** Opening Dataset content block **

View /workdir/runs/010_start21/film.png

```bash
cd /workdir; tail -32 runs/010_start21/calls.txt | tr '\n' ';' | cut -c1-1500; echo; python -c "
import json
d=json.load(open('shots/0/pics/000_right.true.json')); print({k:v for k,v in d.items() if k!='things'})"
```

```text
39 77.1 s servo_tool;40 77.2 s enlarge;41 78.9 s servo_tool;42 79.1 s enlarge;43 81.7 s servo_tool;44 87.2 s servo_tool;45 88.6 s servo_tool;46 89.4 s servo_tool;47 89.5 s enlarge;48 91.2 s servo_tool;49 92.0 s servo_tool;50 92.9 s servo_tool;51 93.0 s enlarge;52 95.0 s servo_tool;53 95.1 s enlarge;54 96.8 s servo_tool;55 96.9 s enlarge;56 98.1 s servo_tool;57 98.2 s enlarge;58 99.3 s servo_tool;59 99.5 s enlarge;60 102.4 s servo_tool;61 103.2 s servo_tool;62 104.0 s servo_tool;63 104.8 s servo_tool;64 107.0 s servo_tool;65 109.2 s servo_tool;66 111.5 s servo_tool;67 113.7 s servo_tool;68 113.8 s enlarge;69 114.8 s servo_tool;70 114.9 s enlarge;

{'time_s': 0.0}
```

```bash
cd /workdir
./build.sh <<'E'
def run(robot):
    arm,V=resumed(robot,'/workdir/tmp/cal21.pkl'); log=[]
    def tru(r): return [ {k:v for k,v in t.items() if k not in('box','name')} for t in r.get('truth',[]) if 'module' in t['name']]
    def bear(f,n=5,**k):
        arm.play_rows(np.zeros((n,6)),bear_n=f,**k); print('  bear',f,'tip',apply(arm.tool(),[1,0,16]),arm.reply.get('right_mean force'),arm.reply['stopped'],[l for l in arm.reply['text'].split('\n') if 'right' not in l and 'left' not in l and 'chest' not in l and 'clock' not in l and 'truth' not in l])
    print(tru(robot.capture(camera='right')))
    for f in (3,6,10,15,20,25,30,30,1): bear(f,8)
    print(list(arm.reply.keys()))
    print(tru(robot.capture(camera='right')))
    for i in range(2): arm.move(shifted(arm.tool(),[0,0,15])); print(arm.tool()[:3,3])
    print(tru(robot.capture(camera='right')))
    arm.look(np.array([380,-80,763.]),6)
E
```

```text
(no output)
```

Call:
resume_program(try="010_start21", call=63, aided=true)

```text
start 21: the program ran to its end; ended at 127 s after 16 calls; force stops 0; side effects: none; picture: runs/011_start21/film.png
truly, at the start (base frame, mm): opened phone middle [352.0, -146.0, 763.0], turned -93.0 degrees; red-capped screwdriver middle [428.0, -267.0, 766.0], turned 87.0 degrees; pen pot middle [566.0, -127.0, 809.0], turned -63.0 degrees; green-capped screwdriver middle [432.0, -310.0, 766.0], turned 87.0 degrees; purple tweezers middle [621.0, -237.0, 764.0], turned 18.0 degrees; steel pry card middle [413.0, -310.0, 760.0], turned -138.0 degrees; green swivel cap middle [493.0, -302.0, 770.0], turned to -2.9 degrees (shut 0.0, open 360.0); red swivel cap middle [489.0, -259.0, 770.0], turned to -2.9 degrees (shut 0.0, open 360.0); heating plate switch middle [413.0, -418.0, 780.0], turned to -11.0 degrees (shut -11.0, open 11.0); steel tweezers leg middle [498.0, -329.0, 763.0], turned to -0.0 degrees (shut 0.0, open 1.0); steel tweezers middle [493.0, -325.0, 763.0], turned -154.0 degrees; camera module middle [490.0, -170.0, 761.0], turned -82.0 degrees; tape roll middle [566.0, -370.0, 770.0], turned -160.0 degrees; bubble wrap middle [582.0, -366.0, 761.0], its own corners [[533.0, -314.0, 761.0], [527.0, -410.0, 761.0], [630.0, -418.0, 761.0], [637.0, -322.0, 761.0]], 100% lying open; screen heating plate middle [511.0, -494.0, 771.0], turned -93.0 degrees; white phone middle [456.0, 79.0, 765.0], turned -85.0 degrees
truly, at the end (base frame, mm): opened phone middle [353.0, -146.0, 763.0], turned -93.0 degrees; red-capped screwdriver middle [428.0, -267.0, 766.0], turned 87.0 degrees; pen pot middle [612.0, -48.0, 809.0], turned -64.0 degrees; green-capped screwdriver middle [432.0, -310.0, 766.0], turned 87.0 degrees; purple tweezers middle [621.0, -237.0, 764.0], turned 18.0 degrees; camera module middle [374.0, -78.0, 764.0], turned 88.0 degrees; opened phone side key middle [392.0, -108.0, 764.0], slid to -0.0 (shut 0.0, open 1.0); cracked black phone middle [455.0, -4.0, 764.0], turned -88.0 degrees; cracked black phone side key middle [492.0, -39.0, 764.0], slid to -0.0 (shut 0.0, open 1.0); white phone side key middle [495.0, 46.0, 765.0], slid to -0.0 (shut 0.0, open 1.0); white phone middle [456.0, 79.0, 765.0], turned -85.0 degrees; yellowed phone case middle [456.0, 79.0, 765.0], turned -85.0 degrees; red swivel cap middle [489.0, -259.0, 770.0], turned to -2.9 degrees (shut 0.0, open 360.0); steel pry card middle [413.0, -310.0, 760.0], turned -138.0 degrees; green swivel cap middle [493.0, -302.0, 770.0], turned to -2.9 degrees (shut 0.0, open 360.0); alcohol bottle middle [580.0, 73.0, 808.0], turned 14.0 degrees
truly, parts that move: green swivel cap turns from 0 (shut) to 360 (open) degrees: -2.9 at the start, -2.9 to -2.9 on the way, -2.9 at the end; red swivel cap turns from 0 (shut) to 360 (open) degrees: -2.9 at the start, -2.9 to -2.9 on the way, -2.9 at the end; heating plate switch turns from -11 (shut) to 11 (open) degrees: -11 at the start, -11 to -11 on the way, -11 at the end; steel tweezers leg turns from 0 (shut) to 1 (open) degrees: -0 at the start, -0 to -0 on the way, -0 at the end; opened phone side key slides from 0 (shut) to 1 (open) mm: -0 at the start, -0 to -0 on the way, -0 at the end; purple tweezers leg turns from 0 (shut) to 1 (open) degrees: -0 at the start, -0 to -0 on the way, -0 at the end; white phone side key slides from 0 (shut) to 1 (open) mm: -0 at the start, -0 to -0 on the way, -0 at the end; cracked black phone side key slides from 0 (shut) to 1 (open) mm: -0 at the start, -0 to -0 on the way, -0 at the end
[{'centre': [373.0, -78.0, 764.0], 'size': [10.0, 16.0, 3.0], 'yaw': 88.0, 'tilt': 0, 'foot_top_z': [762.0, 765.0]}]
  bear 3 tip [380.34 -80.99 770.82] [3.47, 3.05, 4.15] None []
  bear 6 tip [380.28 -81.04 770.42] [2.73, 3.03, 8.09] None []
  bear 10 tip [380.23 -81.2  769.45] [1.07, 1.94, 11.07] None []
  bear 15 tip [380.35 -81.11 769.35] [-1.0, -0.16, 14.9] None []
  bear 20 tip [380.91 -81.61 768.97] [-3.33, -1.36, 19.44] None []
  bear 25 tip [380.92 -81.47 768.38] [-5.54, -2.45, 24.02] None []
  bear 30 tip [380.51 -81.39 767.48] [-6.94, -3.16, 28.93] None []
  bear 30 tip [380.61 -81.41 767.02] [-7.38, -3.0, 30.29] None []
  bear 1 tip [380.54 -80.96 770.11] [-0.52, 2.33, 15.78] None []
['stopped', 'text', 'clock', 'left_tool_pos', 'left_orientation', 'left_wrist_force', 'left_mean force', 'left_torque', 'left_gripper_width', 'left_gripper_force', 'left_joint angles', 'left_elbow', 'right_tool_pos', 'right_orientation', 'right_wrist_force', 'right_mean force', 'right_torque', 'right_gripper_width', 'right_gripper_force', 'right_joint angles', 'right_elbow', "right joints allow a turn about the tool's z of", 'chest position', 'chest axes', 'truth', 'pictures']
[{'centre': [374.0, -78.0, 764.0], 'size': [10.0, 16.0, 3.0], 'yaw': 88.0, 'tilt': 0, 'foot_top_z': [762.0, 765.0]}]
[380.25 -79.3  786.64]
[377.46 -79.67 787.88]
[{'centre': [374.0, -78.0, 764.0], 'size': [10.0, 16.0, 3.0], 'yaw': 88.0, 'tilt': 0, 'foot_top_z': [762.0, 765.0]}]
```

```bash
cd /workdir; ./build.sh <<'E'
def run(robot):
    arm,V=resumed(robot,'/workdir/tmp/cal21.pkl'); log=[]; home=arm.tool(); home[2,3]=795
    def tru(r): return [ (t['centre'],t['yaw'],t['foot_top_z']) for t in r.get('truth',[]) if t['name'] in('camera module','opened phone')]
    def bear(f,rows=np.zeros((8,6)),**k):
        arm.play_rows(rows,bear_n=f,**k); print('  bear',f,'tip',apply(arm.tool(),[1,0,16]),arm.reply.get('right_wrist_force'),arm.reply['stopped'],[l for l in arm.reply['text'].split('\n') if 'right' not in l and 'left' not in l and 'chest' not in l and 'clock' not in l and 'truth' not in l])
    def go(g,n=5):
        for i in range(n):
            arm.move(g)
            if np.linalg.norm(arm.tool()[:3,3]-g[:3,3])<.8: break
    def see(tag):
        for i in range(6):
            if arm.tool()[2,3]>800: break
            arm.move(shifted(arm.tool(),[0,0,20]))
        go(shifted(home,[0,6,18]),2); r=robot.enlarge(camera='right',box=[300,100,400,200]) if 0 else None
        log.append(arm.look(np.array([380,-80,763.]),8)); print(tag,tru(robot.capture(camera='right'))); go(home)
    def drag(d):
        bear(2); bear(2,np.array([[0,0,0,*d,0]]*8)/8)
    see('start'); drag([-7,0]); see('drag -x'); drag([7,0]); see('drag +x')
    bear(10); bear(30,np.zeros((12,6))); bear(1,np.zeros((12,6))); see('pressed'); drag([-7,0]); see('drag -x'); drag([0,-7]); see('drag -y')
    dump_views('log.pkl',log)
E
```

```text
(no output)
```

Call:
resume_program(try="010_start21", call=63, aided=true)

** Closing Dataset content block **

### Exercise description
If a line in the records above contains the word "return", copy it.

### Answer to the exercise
    def tru(r): return [ {k:v for k,v in t.items() if k not in('box','name')} for t in r.get('truth',[]) if 'module' in t['name']]
    def tru(r): return [ (t['centre'],t['yaw'],t['foot_top_z']) for t in r.get('truth',[]) if t['name'] in('camera module','opened phone')]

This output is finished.